Here these bodies remained for almost forty years. When Route 19 was widened in the early 1970s, the bodies were exhumed and moved to the present location, where they were reburied. Sadly when they bodies were moved, only bones remained so there was nothing to identify the bodies being moved. The bodies were placed in child-sized coffins and buried at the current location.

Sadly the cemetery, which many remembering being on the White farm was soon forgotten. Even sadder, the area became a dumping ground for trash and unwanted appliances. It was not until 2009 when the county historical society began to restore the sacred grounds and on September 7, 2012 the grounds were consecrated and dedicated.

After reading the stone marker at the entrance, I hesitantly stepped into the grounds. I’ve walked through many cemeteries in my life, but here I felt like I was intruding. Maybe it was due to the cemetery being hidden beneath a canvas of trees. Maybe it was from the water dripping from the leaves. Maybe it was from the unmarked crosses that identified the graves of the unknown dead. Or maybe it was a combination of these factors.

As I stood there in the entrance to the cemetery, the full reality of what this place meant flooded me. These were just a few of the men and women who died from the Hawk’s Nest Disaster and the exact number of victims is not known. The “official” count is 109 people died of silicosis. However, in 1936 a Congressional investigation determined that 476 people died from silicosis.  Some recent studies suggest that the number dead is closer to 800 people died of silicosis from working in the tunnel. I have seen some reports that place the total death total in the low thousands.

Even worse is the fact where these victims are even buried.

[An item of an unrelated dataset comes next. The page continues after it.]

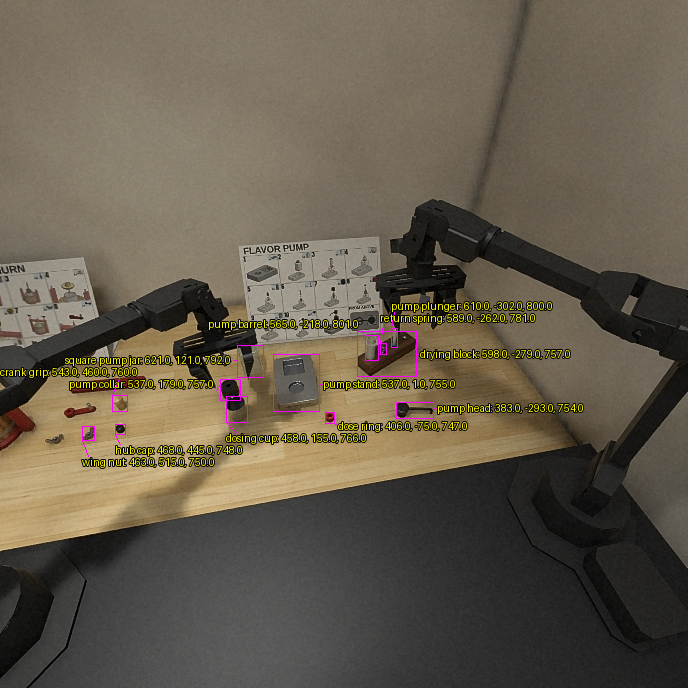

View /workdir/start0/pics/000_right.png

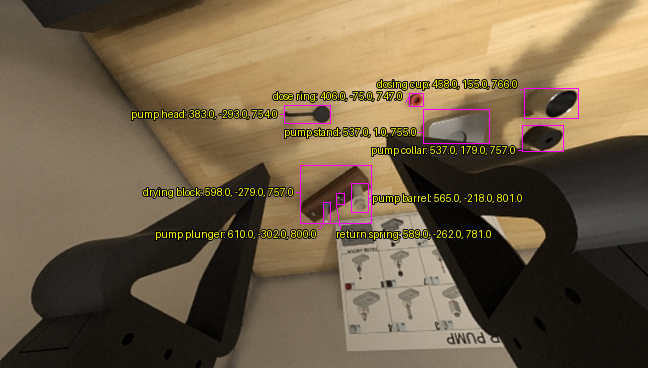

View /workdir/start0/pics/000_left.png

In the old Lewis Cemetery, there are nine known victims. There were forty buried on the White Farm (the family farm of the undertaker). There were some buried in the Potter’s Field in Fayetteville. There are some buried on their family’s homesteads. There have been reports of the dead being buried in mass graves close to the place where they fell. And there are those who were driven away from the camp once it was discovered they were sick and may have died alone in the mountains of West Virginia.

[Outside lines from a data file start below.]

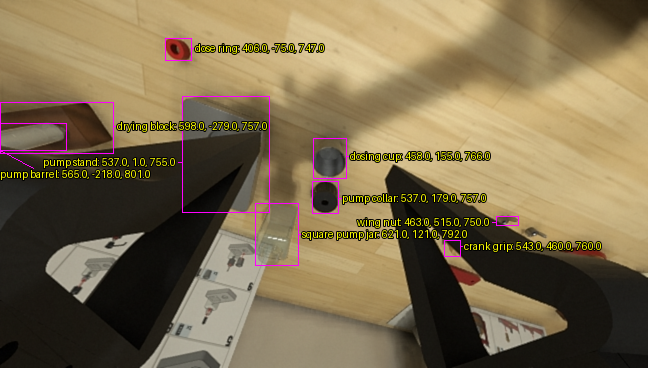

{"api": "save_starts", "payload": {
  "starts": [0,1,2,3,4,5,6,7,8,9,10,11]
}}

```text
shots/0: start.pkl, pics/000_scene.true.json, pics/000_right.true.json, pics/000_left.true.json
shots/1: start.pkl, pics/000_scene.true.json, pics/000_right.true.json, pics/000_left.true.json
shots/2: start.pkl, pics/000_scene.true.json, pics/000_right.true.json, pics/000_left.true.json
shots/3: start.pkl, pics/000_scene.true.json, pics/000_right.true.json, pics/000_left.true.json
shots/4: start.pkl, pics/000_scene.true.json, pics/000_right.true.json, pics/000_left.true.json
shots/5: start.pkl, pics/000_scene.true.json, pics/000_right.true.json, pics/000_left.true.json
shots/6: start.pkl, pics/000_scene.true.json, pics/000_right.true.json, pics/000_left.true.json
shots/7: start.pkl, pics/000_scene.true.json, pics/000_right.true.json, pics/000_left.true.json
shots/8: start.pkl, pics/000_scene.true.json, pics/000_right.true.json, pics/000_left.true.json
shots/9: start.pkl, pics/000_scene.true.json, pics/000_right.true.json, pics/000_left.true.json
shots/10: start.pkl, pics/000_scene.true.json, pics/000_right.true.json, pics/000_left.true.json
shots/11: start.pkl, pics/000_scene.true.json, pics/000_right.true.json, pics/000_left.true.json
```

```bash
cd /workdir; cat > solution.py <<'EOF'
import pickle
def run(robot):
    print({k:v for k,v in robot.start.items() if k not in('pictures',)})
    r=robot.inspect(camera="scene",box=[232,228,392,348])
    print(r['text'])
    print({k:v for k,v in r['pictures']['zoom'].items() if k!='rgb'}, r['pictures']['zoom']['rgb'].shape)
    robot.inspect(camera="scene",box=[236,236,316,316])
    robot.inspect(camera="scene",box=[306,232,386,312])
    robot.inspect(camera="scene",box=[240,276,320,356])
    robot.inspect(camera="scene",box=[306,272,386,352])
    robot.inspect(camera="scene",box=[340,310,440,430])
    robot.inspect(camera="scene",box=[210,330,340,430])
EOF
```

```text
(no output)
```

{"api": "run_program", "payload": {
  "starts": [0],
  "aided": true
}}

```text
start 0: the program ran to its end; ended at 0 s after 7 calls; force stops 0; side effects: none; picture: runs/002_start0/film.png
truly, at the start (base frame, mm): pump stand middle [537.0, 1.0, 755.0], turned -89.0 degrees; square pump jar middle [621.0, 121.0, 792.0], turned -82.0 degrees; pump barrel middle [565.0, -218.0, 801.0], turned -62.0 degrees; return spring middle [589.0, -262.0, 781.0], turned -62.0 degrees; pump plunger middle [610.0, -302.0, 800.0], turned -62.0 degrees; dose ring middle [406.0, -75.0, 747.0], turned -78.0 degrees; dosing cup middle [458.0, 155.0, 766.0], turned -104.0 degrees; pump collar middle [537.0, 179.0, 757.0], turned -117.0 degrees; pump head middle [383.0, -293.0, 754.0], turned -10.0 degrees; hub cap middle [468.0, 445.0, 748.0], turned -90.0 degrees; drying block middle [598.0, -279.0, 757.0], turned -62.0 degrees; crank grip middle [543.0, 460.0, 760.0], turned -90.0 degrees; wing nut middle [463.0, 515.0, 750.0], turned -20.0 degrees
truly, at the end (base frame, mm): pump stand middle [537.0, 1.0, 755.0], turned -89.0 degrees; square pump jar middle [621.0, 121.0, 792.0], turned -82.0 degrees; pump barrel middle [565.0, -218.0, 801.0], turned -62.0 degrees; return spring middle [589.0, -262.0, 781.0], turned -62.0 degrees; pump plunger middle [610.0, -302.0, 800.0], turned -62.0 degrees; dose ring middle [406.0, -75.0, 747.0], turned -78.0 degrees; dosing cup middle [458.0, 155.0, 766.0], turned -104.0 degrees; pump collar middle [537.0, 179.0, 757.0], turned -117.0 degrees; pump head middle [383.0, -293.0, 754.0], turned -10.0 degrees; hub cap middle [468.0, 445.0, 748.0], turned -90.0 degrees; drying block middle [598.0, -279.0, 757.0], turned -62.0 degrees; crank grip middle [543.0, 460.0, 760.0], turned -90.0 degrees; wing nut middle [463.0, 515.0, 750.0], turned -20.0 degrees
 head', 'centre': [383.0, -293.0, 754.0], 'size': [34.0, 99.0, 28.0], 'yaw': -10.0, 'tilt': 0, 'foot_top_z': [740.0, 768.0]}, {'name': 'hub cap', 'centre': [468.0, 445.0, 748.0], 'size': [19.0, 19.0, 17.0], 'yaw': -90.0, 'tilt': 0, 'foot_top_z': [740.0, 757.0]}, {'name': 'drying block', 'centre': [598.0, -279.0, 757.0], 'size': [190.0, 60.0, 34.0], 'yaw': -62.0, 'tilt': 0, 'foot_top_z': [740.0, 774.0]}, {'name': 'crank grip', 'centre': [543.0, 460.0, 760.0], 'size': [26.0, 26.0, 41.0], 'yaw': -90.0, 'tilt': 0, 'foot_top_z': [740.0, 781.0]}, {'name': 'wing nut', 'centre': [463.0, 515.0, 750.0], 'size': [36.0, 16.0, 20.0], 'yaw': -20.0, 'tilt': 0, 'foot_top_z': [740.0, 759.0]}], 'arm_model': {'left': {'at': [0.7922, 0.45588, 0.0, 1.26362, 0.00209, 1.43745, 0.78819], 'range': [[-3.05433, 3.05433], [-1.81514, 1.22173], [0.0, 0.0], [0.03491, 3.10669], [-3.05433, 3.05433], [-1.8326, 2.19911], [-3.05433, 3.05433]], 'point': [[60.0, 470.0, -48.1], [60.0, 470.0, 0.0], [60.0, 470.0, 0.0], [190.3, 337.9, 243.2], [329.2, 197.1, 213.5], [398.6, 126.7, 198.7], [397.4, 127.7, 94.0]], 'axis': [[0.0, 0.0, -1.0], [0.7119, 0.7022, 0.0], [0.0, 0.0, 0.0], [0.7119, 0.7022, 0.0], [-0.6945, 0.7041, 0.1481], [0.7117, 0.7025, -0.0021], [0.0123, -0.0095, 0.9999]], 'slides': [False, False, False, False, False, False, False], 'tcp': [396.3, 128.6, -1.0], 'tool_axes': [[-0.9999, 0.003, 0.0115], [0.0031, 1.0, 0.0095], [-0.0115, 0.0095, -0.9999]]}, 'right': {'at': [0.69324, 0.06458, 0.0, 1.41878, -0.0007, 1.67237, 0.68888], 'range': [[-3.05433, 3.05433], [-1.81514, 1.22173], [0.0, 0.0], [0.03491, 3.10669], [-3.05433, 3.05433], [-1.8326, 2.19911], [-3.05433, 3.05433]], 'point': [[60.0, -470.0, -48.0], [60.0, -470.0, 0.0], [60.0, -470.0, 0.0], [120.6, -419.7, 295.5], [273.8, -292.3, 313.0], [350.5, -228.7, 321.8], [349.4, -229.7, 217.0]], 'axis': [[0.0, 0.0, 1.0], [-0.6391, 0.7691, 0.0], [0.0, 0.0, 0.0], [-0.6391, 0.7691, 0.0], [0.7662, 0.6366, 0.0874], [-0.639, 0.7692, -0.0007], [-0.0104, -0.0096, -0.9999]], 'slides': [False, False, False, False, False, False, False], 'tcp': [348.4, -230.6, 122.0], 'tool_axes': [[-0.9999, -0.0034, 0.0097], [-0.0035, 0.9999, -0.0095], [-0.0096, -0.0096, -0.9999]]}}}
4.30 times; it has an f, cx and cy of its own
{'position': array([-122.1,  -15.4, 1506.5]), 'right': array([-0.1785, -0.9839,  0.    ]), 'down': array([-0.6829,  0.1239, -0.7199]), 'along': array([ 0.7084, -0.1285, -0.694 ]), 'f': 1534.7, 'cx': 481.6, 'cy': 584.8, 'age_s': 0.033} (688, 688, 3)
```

But the worst part is the whole disaster could have been avoided.  Despite the testimony given in the court cases, it was revealed that dry drilling was used in the creation of the tunnel and had created large amounts of dust. If the company would have allowed the men to use wet drilling, water would have suppressed the amount of dust produced. And, the company could have provided some sort of ventilation to remove the dust. With no ventilation, the dust hung in the tunnel and the workers were forced to constantly breathe it. The company could have provided masks for the workers so they were not directly breathing the dust. The company could have had reasonable work hours, rather than working the men six days a week for ten hour shifts. This would have allowed the workers to get out of the tunnel more often and while it would not have prevented the silicosis, it would have slowed down the disease from coming full-term so quickly.

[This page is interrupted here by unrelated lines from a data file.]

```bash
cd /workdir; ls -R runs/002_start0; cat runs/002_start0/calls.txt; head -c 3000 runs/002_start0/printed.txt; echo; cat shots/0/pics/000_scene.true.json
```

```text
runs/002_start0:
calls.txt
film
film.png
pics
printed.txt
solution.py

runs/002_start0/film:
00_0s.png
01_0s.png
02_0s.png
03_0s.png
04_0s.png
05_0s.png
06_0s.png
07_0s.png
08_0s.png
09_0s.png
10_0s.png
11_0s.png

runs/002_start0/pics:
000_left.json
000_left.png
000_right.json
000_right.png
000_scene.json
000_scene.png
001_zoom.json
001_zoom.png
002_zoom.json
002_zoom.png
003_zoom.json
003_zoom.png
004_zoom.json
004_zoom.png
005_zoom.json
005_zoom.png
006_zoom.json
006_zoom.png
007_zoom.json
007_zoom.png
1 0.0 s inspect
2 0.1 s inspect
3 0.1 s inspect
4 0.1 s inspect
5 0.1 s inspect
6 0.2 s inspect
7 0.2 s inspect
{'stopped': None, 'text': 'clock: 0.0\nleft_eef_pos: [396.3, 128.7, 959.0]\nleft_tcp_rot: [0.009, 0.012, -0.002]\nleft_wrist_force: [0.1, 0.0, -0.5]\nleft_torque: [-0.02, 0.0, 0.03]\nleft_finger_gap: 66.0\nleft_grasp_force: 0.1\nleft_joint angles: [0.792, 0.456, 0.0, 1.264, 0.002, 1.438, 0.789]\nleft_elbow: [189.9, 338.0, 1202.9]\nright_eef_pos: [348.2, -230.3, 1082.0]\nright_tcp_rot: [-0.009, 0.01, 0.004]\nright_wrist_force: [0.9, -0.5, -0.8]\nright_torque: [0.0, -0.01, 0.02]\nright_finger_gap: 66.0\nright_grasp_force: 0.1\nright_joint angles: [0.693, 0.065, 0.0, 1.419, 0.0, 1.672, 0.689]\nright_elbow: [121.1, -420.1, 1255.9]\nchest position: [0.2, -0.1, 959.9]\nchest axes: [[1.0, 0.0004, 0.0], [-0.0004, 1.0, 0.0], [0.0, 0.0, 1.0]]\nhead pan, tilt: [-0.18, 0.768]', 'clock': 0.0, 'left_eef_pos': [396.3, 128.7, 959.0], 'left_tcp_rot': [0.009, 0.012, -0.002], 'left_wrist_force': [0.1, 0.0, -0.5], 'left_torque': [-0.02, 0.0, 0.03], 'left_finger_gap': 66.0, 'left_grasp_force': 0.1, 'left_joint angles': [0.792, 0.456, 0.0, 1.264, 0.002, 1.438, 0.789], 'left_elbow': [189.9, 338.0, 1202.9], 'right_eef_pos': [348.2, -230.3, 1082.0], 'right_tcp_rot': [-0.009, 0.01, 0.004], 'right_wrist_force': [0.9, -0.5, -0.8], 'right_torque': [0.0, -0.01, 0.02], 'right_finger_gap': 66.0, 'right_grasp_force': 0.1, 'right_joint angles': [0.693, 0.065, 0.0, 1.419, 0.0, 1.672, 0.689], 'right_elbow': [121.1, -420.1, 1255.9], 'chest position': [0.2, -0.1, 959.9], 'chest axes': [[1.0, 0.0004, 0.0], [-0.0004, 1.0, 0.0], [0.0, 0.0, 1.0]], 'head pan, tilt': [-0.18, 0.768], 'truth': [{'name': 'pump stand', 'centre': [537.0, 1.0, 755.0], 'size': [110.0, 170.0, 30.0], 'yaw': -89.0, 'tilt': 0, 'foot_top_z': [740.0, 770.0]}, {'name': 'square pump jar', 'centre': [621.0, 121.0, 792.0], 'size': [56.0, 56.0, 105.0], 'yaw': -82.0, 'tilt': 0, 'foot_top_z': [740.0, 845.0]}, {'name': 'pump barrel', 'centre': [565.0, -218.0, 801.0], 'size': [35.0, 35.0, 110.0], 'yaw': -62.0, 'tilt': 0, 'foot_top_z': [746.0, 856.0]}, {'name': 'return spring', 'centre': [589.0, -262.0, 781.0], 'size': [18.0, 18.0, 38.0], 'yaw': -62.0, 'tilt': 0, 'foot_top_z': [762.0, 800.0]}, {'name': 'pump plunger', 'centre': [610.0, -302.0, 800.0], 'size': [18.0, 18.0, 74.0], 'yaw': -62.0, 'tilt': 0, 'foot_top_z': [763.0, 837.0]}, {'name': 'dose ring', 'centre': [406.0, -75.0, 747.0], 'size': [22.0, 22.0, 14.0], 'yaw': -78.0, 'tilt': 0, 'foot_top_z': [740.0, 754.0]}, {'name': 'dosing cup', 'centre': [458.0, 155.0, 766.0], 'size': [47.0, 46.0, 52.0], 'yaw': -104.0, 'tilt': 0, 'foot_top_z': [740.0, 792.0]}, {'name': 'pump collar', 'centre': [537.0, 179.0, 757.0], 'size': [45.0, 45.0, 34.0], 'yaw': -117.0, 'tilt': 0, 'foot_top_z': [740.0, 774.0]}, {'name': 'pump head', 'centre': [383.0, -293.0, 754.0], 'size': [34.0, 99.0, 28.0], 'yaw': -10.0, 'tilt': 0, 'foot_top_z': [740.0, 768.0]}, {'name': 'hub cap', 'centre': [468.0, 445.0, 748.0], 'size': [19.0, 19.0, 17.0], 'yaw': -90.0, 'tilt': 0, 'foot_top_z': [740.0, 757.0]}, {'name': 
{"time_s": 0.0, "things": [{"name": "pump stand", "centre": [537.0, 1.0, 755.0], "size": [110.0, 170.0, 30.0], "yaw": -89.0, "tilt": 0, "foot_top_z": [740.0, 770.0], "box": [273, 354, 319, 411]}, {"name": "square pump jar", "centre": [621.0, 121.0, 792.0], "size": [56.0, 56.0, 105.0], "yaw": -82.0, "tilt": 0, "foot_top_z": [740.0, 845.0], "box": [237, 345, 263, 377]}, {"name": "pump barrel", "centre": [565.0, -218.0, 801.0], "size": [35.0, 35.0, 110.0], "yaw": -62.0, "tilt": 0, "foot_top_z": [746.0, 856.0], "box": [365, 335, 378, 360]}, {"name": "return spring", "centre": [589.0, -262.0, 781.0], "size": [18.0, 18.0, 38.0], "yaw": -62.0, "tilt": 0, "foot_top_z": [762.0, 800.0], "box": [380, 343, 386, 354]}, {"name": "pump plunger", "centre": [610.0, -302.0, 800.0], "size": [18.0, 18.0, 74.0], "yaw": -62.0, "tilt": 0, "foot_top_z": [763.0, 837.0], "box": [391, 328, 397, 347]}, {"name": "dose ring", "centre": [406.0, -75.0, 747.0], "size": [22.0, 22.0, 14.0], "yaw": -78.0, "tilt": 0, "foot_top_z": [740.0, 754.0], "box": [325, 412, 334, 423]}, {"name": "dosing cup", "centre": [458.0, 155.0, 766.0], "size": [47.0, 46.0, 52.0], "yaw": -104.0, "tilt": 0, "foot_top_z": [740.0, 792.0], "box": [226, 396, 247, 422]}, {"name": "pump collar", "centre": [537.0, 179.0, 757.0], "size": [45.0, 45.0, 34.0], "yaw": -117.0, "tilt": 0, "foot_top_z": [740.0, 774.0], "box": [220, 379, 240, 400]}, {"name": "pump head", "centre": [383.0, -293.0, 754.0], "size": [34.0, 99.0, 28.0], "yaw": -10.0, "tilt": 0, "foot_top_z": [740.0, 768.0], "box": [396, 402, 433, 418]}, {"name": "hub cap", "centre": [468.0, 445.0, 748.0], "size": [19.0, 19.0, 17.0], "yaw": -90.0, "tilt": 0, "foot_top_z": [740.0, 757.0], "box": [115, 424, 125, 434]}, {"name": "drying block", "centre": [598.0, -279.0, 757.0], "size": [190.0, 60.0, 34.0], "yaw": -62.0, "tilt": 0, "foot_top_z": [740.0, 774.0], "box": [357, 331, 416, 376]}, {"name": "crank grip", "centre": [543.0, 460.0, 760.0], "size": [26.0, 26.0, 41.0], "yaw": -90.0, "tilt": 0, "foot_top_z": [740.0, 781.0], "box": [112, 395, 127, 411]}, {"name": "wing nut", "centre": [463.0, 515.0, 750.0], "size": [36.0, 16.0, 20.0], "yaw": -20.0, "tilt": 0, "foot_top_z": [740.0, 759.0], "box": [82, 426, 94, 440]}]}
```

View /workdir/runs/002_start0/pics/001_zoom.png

But the discrimination that ran rampant at the time was displayed in the actions of the company. Testimony given during the Congressional hearing by Phillipa Allen sums up the discrimination and lack of concern by the company: “Rinehart & Dennis, not only robbed its workers by a ridiculously low wage scale, but purposely doomed them to die when they neglected to furnish men respirators (masks) which would have kept them from inhaling the deadly silica dust in the tunnel headings…. Why do you think the contractors from Charlottesville, Va., dared not furnish their workers with safeguards of masks and wet drills? Because they thought they would finish the job and be out of the state before the men began to die. Silicosis usually takes from 10 to 20 years to develop in one’s lungs.”

I finally stepped away from the entrance to the cemetery and walked slowly back to the vehicle, leaving the sacred piece of ground to the silence of the hollow.

If you choose to visit, please do so respectfully, giving this place the honor it deserves.